“You don’t need to fire people and hire new people: you need to create an environment where people can learn” – Jez Humble
How would you describe your typical working week? This was mine: taking a deep breath outside the main entrance Monday morning – “Attack!” and then tumbling out Friday evening.
But after almost two years, my colleague and partner in enterprise battle and I agreed, we could be proud of what we had accomplished.
Joining this enterprise, I was somewhat enlightened about the urgent, critical, messy situation, but reading the all-lean leadership values I felt confident I could drive my way and make a difference. I also have some work companions* that, like me, tend to be attracted to these dysfunctional setups. I mean… it can’t get worse anyway, can it?
We had now completed a very long list of improvements. Some were easily fixed and some took extensive, exhausting fighting. And then there were the true battles, the over-my-dead-body-argumentation – and somehow, we had won them as well! Here they are:
- Budget structure: the way investments are distributed in the enterprise
- Contracts with main partners: the way a successful collaboration is defined and measured
- Culture: the environment we create for people
Where we were
A very challenging financial period made the enterprise outsource everything that could be outsourced some years back. For IT this meant around 90% of people were let go and replaced by a few main partners. What was left was mainly an order management function. This in turn resulted in a classic setup for IT divided into:
- Application Operations, AO: daily operations of infrastructure and applications
- Application Maintenance, AM: reactive defect fixing, software upgrades
- Projects and Change Requests: “new requirements” and anything not covered by number one and two
The first two were included in the IT domain operational budget while the third was covered by the investment budget. This naturally comes from the financial separation between OPEX (the cost to support regular business) and CAPEX (the cost to create future benefit). Mixing these, like we want to do with teams, puzzles the finance controllers – so make them your best friends!

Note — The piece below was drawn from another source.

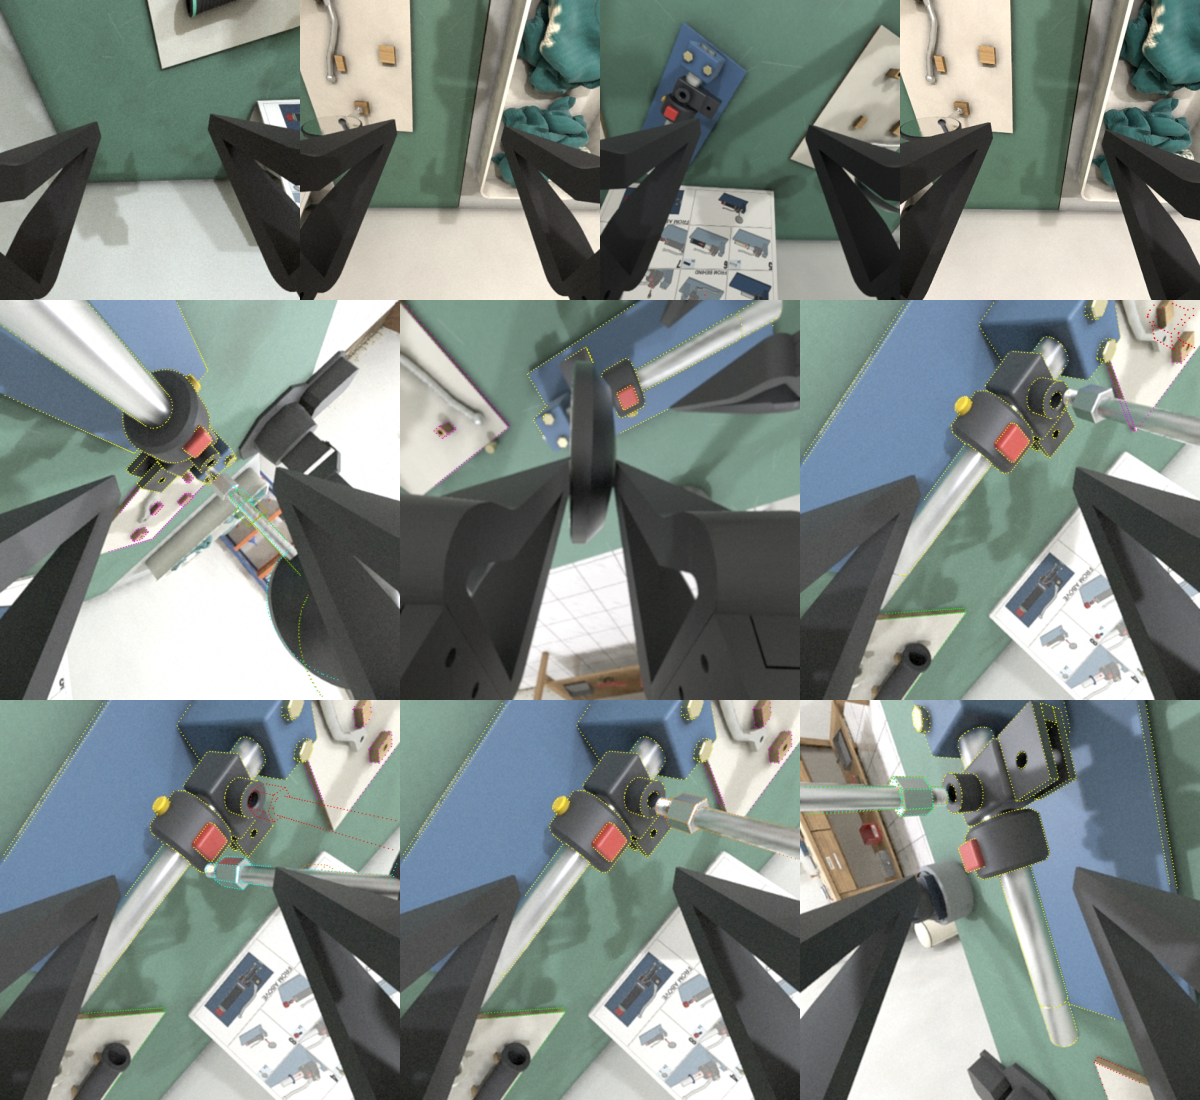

We had all of the anti-patterns: large project teams with 100% contractors handing over to the AM and AO teams and then walking out through the door. Quality not built-in but rather added at the end. Architecture controlled on an enterprise level but not practiced on an application level. Deploys orchestrated at night-time with roll-back criteria and a plan. IT Operations guarding operations environments with change control boards and complex processes. SLA-s with scary penalty statements.
On top of that, we had an offshore setup where development and AM/AO were geographically separated, limiting the collaboration and feedback loops significantly.
Battle #1: Team Contract
First, we defined product teams with a mixed onsite and offshore setup. Team members rotate geographically, so over time the proportion of team members having worked onsite increases, strengthening business knowledge and collaboration. Every other month a team from Stockholm also travels to and works with teams in Chennai, further closing the gap. A diverse and learning environment is a good and developing place to be in, and thanks to our Indian partner, we have 30% female engineers!
Then we terminated all AM contracts, clarifying that the team also owns the 24/7 support of its product. This was done of course in agreement with the teams.
Finally, we redefined the AO contract to mainly cover general infrastructure (cloud, network, backups, security) while moving responsibility for product development environments and deployment to teams.
Results from Battle #1
So much daily frustration was more or less instantly erased. Teams were eager to pick-up deployments and manage their own product. In parallel, quality started to improve.
Here I also want to draw the obvious connection to the elements described by Daniel Pink in Drive about what motivates people: autonomy, mastery and purpose. Clarifying a general product ownership while removing underlying obstacles and providing necessary support and mandate meets these elements.
Very rapidly this helped us to move toward, maybe not yet continuous delivery, but a surprisingly frequent delivery.
Battle #2: Culture
During my first visit to teams in India, it was all about executive briefing, project deliveries, excuses about poor quality and increasing people turnover.
Since then, we have let go basically all managers and overhead roles while given developers the right mandate and responsibility. We have focused on how we do things instead of what we do. We have prioritised deployment frequency, technical debt, customer value and automation over deadlines, project deliveries and cost. We have worked on creating an engineering culture with software craftsmanship, learning and sharing in focus.
Harini**, an amazing developer in the on-board-services team said proudly: “My team will have zero code smells!”
Battle #3: Shifting the Investment Budget
So, when it was time to start the yearly budget processes, the winds were blowing in our direction: overall cost had decreased while team performance and product quality had significantly increased. Let’s have more of this!
Me: “Why don’t we move the investment budget to the teams?”
Enterprise: “What will they work on? How do we know the results?”
Me: “Well, they need to define their product vision together with their stake holders, set goals and agree on KPI’s to measure how we are doing. We will learn – continuously!”
Tomorrow is the first day of our new financial year. We have been given a large trust and mandate. So now, we will just roll up our sleeves, continue to deliver and be prepared for the next battle!
*Thank you Daniel Cala, Anders Ågren and David Fuchslin for joining one more frustrating, bumpy, crazy journey with me.
**Harini now works onsite in Stockholm and continues to be a female kick-ass developer. I’m working on giving her the equipment she deserves and hope her employer understands to appreciate her as much as we do.